Variants I'd like to see:

1) You can observe rounds played by other bots.

2) You can partially observe rounds played by other bots.

3) (The really interesting one.) You get a copy of the other bot's source code and are allowed to analyze it. All bots have 10,000 instructions per turn, and if you run out of time the round is negated (both players score 0 points). There is a standard function for spending X instructions evaluating a piece of quoted code, and if the evaled code tries to eval code, it asks the outer eval-ing function whether it should simulate faithfully or return a particular value. (This enables you to say, "Simulate my opponent, and if it tries to simulate me, see what it will do if it simulates me outputting Cooperate.")

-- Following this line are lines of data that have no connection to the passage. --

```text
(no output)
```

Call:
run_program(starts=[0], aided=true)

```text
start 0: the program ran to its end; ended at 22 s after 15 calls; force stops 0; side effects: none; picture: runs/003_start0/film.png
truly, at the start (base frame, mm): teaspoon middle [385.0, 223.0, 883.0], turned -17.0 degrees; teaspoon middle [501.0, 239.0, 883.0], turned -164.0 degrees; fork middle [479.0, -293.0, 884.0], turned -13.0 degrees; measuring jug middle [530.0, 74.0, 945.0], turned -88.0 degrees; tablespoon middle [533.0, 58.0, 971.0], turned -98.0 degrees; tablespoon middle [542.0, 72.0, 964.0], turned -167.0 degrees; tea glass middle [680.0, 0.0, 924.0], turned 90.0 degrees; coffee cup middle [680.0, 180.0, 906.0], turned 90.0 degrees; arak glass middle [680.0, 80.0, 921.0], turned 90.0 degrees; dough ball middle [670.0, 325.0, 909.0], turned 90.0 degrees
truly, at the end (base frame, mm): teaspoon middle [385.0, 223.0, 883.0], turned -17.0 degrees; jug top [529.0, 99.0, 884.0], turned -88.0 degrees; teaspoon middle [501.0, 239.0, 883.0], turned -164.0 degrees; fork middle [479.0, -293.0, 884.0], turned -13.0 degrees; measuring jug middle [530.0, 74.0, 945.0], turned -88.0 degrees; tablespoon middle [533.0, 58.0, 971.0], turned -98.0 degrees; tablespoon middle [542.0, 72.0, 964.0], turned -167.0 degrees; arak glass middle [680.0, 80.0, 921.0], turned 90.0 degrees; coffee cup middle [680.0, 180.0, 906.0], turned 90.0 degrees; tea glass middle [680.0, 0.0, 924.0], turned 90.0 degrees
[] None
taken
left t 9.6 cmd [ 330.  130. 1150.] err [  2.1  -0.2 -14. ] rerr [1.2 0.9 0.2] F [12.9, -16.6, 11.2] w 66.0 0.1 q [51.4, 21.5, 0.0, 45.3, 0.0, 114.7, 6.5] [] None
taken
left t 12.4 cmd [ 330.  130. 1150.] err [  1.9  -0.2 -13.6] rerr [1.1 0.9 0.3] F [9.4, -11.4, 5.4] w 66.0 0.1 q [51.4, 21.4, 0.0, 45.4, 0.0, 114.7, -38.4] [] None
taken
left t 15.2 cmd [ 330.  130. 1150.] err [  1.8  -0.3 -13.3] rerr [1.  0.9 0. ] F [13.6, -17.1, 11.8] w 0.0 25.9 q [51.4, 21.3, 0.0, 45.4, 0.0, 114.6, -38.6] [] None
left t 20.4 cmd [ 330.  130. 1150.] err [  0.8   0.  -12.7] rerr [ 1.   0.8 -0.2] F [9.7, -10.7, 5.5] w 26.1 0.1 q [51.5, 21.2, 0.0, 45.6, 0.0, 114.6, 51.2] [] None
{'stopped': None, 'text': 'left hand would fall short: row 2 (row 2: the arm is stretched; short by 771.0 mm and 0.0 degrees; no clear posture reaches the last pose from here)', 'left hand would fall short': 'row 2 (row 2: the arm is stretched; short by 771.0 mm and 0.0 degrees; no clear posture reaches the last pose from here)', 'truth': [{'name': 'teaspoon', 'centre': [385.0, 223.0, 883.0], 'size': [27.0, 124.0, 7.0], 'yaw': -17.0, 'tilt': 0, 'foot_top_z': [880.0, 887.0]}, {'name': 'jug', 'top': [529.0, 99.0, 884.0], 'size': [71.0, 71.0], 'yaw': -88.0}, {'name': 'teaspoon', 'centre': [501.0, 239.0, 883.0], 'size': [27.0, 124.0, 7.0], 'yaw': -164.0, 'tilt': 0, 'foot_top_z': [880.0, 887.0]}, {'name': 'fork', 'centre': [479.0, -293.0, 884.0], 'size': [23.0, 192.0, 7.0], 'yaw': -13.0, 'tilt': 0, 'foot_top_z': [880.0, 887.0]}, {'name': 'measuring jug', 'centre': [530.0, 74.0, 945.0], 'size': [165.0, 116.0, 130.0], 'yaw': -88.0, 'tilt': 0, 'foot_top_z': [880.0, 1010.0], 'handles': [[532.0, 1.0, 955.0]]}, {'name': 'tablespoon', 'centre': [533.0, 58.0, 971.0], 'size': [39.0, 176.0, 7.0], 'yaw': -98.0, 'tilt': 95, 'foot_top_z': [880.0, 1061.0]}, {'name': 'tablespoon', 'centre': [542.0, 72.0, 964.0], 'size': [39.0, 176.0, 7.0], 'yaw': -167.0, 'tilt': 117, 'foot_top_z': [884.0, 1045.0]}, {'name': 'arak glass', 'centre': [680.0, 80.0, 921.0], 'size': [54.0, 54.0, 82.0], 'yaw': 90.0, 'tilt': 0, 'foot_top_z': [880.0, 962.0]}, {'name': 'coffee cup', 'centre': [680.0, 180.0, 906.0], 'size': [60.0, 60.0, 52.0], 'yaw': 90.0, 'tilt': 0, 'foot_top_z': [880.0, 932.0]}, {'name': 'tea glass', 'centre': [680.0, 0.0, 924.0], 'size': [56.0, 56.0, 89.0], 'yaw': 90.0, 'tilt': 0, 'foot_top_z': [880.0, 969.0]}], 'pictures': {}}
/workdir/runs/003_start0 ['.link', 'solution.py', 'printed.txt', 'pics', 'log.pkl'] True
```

Comment author: shokwave 06 September 2011 06:26:54AM 7 points [-]

You get a copy of the other bot's source code and are allowed to analyze it. All bots have 10,000 instructions per turn, and if you run out of time the round is negated (both players score 0 points). There is a standard function for spending X instructions evaluating a piece of quoted code

I assume that X is variable based on the amount of quoted code you're evaluating; in that case I would submit "tit for tat, defect last 3" but obfuscate my source code in such a way that it took exactly 10,000 instructions to output, or make my source code so interdependent that you'd have to quote the entire thing, and so on. I wonder how well this "cloaked tit-for-tat" would go.

Comment author: lessdazed 06 September 2011 07:04:19AM 11 points [-]

My submitted bot would defect whenever it couldn't finish its calculation.

Comment author: shokwave 06 September 2011 08:46:18AM 5 points [-]

Good point. Obfuscated decision process is evidence of sneakiness. Like hiding a negation somewhere you think they won't look.